The current ownership status of the Xolobeni mine remains cloudy, after last week’s unexpected announcement by MRC on the Australian Securities Exchange that they would be divesting from the project. While a clear indication that two months of active solidarity and press coverage in the UK and Australia have rattled the company (the Amadiba community has been courageously resisting the mine for nearly a decade), the terms of the company’s divestment continues to raise questions about the ultimate financial beneficiaries, if the Xolobeni project was to go ahead.

A maze of shell companies, offshore accounts and arm’s length subsidiaries have made it incredibly difficult to trace the money flows in and out of Xolobeni. It seems MRC’s divestment will follow the same opaque trajectory, as they iron-out a deal in which the company sells its 56% stake in the Xolobeni mine to the South African corporate partner that they themselves created, Keysha Investments.

Today, the silhouette of murdered Amadiba Crisis Committee chair, Bazooka Rhadebe, emblazoned the walkways outside of Edwards’ London Wall office, as his Telereal Trillium colleagues were given leaflets explaining the violence surrounding their boss’s South African investments.

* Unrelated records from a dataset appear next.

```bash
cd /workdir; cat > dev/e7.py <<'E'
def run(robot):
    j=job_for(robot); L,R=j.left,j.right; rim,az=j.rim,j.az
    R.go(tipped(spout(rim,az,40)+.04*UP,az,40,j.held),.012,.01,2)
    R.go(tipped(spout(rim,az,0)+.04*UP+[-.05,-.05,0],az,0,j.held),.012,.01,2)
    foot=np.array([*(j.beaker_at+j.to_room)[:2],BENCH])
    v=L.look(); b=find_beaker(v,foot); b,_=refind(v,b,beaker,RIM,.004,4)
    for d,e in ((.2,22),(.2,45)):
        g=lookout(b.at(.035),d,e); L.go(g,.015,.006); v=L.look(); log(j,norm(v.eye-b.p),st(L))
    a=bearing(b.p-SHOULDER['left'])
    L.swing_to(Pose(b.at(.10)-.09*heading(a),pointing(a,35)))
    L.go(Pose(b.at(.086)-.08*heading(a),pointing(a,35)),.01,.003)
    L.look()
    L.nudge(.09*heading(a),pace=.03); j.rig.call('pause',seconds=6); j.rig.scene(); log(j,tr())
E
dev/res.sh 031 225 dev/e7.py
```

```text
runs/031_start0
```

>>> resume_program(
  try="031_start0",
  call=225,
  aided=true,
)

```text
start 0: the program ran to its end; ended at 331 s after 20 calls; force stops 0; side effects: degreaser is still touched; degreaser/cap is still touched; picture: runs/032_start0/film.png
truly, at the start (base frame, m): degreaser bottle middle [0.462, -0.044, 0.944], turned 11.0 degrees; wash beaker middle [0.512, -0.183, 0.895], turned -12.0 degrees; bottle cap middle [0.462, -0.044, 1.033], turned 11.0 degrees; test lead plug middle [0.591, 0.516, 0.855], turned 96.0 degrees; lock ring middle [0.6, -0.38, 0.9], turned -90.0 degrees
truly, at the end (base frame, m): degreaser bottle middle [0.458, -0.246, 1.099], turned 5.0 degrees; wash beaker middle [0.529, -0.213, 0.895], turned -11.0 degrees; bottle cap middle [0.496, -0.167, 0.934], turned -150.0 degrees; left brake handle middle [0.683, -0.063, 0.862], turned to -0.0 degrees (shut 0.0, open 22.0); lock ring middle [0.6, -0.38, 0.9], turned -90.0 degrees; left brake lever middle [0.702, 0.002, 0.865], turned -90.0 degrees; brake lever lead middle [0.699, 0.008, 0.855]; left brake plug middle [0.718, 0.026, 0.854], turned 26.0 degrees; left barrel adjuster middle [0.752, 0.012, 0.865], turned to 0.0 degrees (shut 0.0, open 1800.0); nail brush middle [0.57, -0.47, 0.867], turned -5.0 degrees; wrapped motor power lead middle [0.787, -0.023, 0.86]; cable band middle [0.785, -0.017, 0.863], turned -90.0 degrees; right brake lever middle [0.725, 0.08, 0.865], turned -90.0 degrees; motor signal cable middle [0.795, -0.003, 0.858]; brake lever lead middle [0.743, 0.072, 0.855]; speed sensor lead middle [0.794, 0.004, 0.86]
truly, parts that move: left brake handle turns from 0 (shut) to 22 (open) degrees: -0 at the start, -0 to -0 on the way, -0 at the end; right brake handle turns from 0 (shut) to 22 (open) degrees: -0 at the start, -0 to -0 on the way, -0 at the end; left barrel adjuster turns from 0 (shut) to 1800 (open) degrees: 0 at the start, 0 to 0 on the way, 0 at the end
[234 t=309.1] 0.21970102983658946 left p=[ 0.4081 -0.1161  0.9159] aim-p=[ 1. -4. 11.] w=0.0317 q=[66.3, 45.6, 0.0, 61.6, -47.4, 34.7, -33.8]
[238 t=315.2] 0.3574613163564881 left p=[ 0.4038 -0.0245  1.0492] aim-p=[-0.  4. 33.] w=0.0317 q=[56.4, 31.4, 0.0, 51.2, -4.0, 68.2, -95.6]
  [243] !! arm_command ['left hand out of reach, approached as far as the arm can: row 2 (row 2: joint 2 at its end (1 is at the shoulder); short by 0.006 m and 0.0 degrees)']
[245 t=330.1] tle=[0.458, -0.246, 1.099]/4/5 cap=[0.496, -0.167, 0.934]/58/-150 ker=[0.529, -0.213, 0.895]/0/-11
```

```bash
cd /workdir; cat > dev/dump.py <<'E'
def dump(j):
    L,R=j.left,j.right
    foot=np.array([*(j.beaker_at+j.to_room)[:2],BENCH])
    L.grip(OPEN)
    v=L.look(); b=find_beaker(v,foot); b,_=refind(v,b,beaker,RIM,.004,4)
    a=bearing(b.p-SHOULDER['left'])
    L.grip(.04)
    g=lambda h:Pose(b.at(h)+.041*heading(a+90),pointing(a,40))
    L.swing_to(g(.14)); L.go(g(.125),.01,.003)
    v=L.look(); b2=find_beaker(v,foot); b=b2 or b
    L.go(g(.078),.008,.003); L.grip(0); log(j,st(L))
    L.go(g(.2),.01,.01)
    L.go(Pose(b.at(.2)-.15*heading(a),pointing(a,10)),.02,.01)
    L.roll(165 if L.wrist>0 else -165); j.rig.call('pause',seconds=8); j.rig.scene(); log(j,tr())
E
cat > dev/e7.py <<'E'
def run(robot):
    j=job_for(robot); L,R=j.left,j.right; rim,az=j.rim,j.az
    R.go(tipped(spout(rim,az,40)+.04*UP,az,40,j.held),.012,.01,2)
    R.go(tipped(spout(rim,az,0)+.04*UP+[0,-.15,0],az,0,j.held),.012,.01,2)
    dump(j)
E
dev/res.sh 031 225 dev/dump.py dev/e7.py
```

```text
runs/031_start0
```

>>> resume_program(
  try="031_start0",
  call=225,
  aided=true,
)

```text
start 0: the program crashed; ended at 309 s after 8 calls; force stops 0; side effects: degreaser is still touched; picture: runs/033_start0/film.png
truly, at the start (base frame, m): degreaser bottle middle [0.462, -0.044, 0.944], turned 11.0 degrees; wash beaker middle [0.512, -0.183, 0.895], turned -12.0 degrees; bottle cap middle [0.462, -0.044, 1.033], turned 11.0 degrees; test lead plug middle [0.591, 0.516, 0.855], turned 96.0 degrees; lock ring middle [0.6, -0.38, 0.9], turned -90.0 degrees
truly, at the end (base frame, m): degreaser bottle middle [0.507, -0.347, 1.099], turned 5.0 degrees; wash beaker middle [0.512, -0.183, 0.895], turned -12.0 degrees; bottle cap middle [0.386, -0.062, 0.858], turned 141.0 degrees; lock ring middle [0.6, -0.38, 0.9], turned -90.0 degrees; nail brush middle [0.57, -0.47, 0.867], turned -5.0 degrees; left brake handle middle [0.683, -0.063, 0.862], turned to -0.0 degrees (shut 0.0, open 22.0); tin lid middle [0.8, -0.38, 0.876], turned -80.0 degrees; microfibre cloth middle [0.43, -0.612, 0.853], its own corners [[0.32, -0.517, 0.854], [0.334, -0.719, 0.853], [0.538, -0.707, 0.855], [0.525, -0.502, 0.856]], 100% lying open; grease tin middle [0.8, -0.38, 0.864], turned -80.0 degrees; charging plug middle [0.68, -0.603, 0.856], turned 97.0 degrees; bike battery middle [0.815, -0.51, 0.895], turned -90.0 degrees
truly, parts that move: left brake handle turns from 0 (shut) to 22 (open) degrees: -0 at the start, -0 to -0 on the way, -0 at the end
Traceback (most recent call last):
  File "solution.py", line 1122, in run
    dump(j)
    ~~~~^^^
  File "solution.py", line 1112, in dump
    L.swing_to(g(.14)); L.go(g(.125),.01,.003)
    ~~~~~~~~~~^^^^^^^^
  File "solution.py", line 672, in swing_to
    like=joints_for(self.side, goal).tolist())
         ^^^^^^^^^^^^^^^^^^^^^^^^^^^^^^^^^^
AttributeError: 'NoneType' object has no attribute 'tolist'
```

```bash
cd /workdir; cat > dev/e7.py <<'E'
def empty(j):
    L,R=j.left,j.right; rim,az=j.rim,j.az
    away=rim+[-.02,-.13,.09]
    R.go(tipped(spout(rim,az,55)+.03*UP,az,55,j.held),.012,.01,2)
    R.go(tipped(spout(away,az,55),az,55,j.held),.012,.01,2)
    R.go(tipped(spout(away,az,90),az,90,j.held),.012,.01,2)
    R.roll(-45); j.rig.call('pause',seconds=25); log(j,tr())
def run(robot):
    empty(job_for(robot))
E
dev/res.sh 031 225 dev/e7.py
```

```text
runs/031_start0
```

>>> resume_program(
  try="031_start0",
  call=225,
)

He may not have received the names of the thousands around the world calling on him to divest his shares in MRC, but no doubt the whispers around the water cooler will find their way to him.

For now, we’ll have to keep coming back, until our friends on the Wild Coast are confident that Edwards is no longer profiting from the proposed destruction of their territory and that he has done all he can to ensure that the Xolobeni Mineral Sands Project will not go ahead against the wishes and demands of the community.